L’estasi dell’ascesa contrapposta al buio della caduta: “L’idea che il film fosse in un certo senso diviso in due era quella primordiale. In termini di tono, di stile, perché volevo che dalla commedia si sfociasse nella tragedia ma ho capito che non bastava neanche così e quindi ho pensato di sfiorare anche le derive dell’horror (con la situazione del personaggio decadente interpretato da Tobey Maguire, ndr): l’apice del divertimento, della festa, contrapposto alla caduta, passando da questo tentativo di ascendere verso le stelle, al cielo, e invece poi la rovinosa caduta, la discesa negli inferi. Nell’ultima parte, ambientata negli anni ’50, volevo invece che lo spettatore si ritrovasse a riflettere su tutto ciò che era stato”.

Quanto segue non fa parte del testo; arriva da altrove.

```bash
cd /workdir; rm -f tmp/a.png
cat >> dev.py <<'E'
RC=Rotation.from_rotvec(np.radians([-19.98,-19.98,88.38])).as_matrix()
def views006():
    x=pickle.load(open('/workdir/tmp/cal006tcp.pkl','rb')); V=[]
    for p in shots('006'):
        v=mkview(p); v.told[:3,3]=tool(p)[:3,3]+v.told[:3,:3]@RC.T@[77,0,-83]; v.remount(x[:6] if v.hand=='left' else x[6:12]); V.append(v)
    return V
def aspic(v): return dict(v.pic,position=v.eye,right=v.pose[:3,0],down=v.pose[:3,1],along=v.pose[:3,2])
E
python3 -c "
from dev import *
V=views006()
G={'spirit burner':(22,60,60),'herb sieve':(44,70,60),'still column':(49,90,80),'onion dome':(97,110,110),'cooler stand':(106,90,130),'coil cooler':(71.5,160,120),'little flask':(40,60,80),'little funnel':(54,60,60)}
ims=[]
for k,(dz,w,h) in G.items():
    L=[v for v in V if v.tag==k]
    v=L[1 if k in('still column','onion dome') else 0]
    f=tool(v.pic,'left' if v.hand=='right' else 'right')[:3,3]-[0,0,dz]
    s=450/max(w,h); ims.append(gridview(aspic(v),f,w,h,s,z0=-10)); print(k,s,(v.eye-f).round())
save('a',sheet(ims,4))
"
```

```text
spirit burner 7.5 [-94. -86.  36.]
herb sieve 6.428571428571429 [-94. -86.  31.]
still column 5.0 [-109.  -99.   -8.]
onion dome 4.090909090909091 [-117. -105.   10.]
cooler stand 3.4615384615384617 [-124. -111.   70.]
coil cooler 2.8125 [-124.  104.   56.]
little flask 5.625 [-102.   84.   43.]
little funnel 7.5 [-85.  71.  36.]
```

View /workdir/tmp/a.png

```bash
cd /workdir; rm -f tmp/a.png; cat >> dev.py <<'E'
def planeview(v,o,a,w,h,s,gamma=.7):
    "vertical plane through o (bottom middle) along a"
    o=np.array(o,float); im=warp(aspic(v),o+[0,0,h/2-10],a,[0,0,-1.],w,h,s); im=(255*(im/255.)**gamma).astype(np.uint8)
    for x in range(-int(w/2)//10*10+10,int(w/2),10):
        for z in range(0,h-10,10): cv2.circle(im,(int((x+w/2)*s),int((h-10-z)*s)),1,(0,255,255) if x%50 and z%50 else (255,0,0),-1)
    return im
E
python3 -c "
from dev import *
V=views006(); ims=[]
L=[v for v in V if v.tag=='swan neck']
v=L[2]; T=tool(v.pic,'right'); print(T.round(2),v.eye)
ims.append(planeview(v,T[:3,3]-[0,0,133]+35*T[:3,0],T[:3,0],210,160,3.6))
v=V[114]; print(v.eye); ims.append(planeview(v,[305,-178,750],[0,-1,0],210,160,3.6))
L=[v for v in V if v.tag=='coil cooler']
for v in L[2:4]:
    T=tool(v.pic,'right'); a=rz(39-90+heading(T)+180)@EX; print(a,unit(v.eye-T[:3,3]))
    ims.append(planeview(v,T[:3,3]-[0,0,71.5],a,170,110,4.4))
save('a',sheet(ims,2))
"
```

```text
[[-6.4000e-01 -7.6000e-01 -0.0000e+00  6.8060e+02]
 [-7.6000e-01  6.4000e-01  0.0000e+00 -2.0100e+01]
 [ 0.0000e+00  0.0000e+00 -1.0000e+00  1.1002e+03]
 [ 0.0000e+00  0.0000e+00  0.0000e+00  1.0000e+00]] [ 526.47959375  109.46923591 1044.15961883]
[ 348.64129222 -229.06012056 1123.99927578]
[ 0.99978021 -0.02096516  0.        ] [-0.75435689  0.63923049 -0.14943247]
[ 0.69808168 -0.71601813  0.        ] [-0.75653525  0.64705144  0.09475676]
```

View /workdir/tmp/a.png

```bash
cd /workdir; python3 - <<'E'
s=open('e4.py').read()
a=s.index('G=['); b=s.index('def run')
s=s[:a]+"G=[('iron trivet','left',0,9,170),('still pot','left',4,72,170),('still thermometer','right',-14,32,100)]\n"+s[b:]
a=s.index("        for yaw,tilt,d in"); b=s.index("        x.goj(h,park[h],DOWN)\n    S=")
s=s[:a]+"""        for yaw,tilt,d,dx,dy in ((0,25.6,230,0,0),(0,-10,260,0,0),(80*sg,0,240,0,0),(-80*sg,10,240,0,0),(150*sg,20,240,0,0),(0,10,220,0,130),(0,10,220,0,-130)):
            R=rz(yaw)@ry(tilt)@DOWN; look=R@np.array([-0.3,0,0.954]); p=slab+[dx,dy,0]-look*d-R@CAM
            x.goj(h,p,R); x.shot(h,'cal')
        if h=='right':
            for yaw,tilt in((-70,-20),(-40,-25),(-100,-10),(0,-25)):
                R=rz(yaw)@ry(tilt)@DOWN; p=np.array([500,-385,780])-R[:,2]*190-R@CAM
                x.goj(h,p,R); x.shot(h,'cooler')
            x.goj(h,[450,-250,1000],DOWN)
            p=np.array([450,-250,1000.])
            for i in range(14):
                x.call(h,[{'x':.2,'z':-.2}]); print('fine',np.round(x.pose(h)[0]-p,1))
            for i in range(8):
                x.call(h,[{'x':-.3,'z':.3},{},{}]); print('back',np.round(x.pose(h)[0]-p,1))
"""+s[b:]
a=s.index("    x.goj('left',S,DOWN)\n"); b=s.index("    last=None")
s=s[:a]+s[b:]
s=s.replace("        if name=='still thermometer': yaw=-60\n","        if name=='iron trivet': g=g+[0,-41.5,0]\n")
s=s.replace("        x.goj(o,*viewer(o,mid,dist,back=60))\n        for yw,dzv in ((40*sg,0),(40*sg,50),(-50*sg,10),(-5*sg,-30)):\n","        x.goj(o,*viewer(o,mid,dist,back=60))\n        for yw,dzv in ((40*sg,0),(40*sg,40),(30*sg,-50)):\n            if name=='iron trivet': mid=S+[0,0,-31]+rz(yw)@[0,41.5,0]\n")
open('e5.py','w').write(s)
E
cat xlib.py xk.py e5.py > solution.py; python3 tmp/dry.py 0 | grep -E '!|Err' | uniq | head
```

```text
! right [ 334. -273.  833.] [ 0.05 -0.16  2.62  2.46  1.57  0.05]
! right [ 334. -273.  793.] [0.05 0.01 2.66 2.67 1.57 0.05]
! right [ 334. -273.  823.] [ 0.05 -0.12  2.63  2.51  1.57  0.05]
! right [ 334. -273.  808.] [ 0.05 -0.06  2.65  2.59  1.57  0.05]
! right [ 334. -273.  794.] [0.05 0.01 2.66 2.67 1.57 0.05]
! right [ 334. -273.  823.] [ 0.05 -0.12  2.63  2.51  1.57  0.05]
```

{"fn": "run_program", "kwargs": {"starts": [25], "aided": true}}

Inevitabile il parallelismo tra le rivoluzioni nel cinema, quella dell’avvento del sonoro in Babylon, quella che stiamo vivendo oggi con l’avvento e la consacrazione delle piattaforme: “La cosa divertente è che il film finisce nel 1952, mentre sullo schermo passano alcune scene di Singin’ in the Rain e proprio in quel periodo alcuni film contenevano la paura, il timore o l’ansia che il cinema stesse morendo, sostituito dall’avvento della televisione. Quella di oggi è una coesistenza difficile, certo, ma non smetto di essere ottimista”, spiega Chazelle, che aggiunge: “Credo ci sia un continuo ciclo di nascita e morte, una continua e costante evoluzione. Hollywood muore e rinasce, continua a cambiare. Persino i Lumière pensavano che il cinema fosse un’invenzione senza futuro, che sarebbe morto: io conservo una copertina di Paris Match del 1953, con la foto di Marilyn Monroe e il titolo ‘Il cinema sta morendo?’. Magari oggi non riusciamo ad immaginare quali altri strumenti potremo inventare, utilizzare per continuare a richiamare la gente in sala. Il 3D ad esempio è uno strumento che ancora può garantire l’unicità di un’esperienza non replicabile altrove, proprio come accadeva con il cinemascope o il widescreen: quello che conta però è come ogni artista decide di utilizzare questi strumenti, come il 3D che nelle mani di James Cameron assume un valore estetico, proprio come può avvenire se un pittore avesse la possibilità di aggiungere altri infiniti colori sulla propria tavolozza e potesse così esprimere sempre di più, sempre meglio, la propria creatività. Rispetto a tutte le altre forme d’arte, il cinema è ancora la più giovane: dobbiamo fare di tutto per alimentarla di continuo”.